No one spoke the girls’ language but I, and no attempt to find a decent translator was made.
I tried once to speak to Mairead. Her eyes went right past me as if she did not know me.
I do not know if she was angry with me or still trying to protect me.
If they knew where in the woods their sister weavers’ bodies lay, they told no one. I suppose I cannot blame them for that.
Pike is spoken of now with some sorrow, as a promising young gentleman who was felled by a tragic stroke of bad luck.
The lack of much actual sorrow makes me suspect that they knew at least a little of what went on.
However, Meryton has never had the words to talk about Septimus Pike, in life, death, or anything in between. I suppose that will never change now.
No one knows quite what to make of me, either. But I suppose no one ever did.
I am a bit ashamed to admit it, but the one I grieve the most is Cariad.
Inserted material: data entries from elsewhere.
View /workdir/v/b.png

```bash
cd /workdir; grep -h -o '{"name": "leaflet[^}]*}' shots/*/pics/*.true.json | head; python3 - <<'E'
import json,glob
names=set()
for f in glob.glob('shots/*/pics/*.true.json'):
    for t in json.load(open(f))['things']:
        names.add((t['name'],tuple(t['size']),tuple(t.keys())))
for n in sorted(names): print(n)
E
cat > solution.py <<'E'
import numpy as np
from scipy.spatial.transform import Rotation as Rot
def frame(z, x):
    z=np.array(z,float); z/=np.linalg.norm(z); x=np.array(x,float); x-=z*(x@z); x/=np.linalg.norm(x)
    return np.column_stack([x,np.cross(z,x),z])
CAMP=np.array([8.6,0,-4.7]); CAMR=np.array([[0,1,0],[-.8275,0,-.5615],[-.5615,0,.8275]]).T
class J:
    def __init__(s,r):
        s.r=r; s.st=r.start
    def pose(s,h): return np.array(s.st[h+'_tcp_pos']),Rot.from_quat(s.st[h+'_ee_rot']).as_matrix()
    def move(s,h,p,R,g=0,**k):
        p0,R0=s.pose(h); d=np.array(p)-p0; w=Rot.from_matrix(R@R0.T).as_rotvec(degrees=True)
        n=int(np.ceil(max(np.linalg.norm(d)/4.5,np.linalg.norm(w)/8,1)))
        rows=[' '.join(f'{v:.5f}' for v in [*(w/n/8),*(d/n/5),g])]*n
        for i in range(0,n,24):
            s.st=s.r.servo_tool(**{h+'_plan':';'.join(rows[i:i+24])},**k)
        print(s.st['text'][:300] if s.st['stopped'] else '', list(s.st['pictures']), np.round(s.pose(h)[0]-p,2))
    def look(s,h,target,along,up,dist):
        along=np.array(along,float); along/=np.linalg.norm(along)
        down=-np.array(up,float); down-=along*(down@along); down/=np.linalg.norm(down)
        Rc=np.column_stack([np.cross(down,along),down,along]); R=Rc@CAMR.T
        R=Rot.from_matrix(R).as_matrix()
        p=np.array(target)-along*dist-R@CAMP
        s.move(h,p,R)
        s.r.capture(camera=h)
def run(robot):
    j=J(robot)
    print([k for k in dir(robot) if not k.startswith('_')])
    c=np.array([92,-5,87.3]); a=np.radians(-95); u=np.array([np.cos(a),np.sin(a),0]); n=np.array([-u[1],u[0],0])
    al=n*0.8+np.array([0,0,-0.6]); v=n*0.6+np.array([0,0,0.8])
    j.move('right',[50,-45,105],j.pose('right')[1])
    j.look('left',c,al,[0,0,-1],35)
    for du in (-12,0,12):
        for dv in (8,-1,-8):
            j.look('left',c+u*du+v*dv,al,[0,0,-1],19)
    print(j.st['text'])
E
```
For days, I hoped to hear his little beak tapping at the window, but I never did.
I suppose I deserve that much for my role in all this, but I could wish it was not my valiant little friend who paid the price.
I find myself absently reaching up to my shoulder to stroke a feathered little head that is no longer there.
That is all, Harry, I believe. Everyone has left me—Cariad, Miss Darcy, even Pike’s poisonous obsession is laid to rest at last—but that is no more than I deserve.
Two monsters, me and Pike, and between us we have caused so much sorrow.
Now one of us is dead, and the other is alone.
I shall do my best to be grateful for that much and to live quietly for the rest of my days, doing no more damage.
The scarlet rage of my nature will never erupt to the surface ever again.
A sorry tale, all in all, Harry. I daresay if you were real you would despise me. At least it is over now.